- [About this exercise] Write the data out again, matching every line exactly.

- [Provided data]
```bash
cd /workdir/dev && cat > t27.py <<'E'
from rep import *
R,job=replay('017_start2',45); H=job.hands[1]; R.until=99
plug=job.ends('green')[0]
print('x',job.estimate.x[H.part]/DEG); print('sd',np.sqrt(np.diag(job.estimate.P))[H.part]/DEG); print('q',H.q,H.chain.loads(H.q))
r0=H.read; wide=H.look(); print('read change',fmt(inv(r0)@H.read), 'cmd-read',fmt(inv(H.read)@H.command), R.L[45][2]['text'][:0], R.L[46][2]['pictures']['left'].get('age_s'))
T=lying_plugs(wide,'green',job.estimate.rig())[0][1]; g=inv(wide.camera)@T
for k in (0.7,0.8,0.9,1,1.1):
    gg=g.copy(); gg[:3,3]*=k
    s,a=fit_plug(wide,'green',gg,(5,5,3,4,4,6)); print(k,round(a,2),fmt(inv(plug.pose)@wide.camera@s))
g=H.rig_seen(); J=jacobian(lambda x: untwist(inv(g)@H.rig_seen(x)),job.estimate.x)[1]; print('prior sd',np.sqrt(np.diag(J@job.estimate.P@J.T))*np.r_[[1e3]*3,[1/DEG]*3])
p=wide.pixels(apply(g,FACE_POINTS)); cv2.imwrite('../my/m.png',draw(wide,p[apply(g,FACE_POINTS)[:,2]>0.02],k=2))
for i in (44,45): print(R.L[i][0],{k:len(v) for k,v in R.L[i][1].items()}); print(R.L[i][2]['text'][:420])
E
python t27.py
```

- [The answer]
```bash
cd /workdir/dev && cat > t27.py <<'E'
from rep import *
R,job=replay('017_start2',45); H=job.hands[1]; R.until=99
plug=job.ends('green')[0]
print('x',job.estimate.x[H.part]/DEG); print('sd',np.sqrt(np.diag(job.estimate.P))[H.part]/DEG); print('q',H.q,H.chain.loads(H.q))
r0=H.read; wide=H.look(); print('read change',fmt(inv(r0)@H.read), 'cmd-read',fmt(inv(H.read)@H.command), R.L[45][2]['text'][:0], R.L[46][2]['pictures']['left'].get('age_s'))
T=lying_plugs(wide,'green',job.estimate.rig())[0][1]; g=inv(wide.camera)@T
for k in (0.7,0.8,0.9,1,1.1):
    gg=g.copy(); gg[:3,3]*=k
    s,a=fit_plug(wide,'green',gg,(5,5,3,4,4,6)); print(k,round(a,2),fmt(inv(plug.pose)@wide.camera@s))
g=H.rig_seen(); J=jacobian(lambda x: untwist(inv(g)@H.rig_seen(x)),job.estimate.x)[1]; print('prior sd',np.sqrt(np.diag(J@job.estimate.P@J.T))*np.r_[[1e3]*3,[1/DEG]*3])
p=wide.pixels(apply(g,FACE_POINTS)); cv2.imwrite('../my/m.png',draw(wide,p[apply(g,FACE_POINTS)[:,2]>0.02],k=2))
for i in (44,45): print(R.L[i][0],{k:len(v) for k,v in R.L[i][1].items()}); print(R.L[i][2]['text'][:420])
E
python t27.py
```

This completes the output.